If you're not from Manchester isn't that a bit rich of you to say? I mean the local guy next to you is probably bitching about the Paddy over for the weekend taking his mates seat. -AmadeusDC-

Alan Smith
18-05-2007, 05:50 PM
If you're not from Manchester isn't that a bit rich of you to say? I mean the local guy next to you is probably bitching about the Paddy over for the weekend taking his mates seat. -AmadeusDC-

Which is why I now realise that so im not going ove anymore:rolleyes:

AmadeusDC
18-05-2007, 05:58 PM
Which is why I now realise that so im not going ove anymore:rolleyes:

Fair enough, incidently the biggest United fan I've ever met (most fanatical anyhow) is an Indian born kid living here in America who eats sleeps and breaths United.
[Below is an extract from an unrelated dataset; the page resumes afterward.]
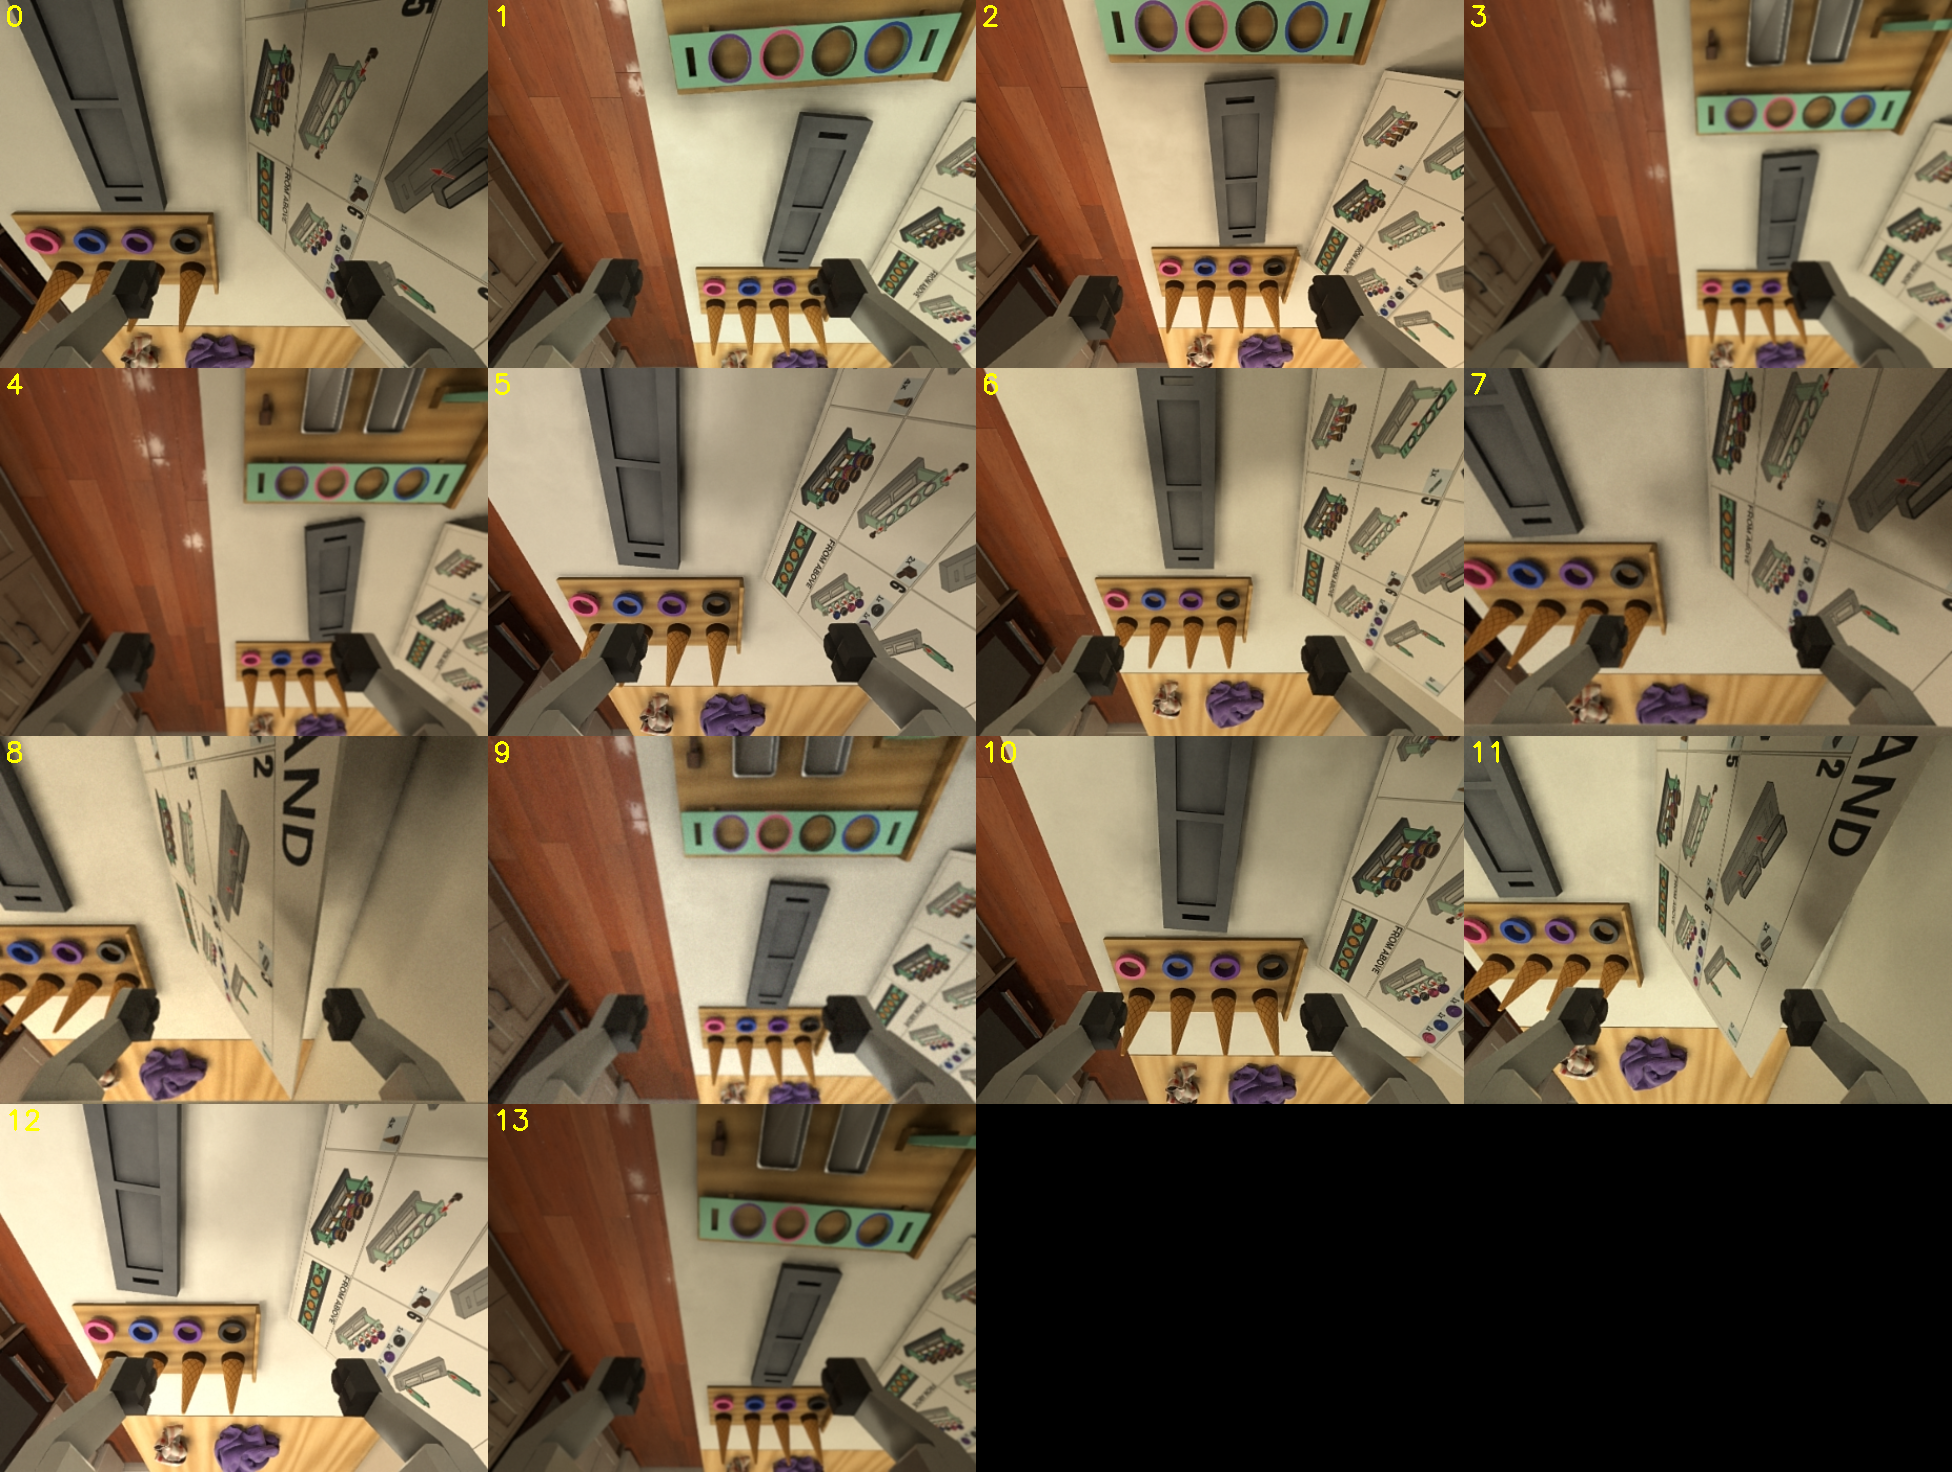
I don't think a person should only be considered a true supporter because of their geographical location.
I know what people are getting at with complaing about the day trippers though. Personally, I've turned down tickets to numerous Croker and Thurles games because I feel like I'm depriving some real fan. I mean I like to see Cork do well but there's fuck all chance that I'll be going to a league game early in the season so I don't feel right taking the big game ticket from someone who would. -AmadeusDC-

EL TORO
18-05-2007, 06:31 PM
Fair enough, incidently the biggest United fan I've ever met (most fanatical anyhow) is an Indian born kid living here in America who eats sleeps and breaths United. I don't think a person should only be considered a true supporter because of their geographical location.
I know what people are getting at with complaing about the day trippers though. Personally, I've turned down tickets to numerous Croker and Thurles games because I feel like I'm depriving some real fan. I mean I like to see Cork do well but there's fuck all chance that I'll be going to a league game early in the season so I don't feel right taking the big game ticket from someone who would. -AmadeusDC-

In fairness to him, I understand what he is saying about the overseas fans bit. I work closely with Utd and go to games a few times a season, now im not a Utd fan but I know my football. utd would far prefer to have these 1000's of daytrippers coming over spending their dosh in the megastore and taking their 400 pics per game, than the local fella down the road who only spends his £35 on a ticket and goes straight to and from the game. Our allocation of tickets are located in the upper East stand and its always filled with Chinese,Malasyian,Ja panese, American 'fans' who dont know what the hell is going on, Its more of a tourist day out for them, they may as well be at Alton towers. This is at the cost of the 12 year old lad down the road in Salford who cannot afford the price of the ticket these days.

ho chi feen
18-05-2007, 06:40 PM
You know nothing.

FC United was founded in 2005 by supporters who felt disillusioned by the Glazer takeover.
These would have been die-hard supporters, at games every week, season tickets, the works. I know people in London, Dublin and Cork who felt the same - so much so that they still went to Manchester, but FC United games, not Old Trafford.
Some of them now continue to do both. Some will never return to OT.

Are Bogota and the others supported FCUM these days. D'oriel?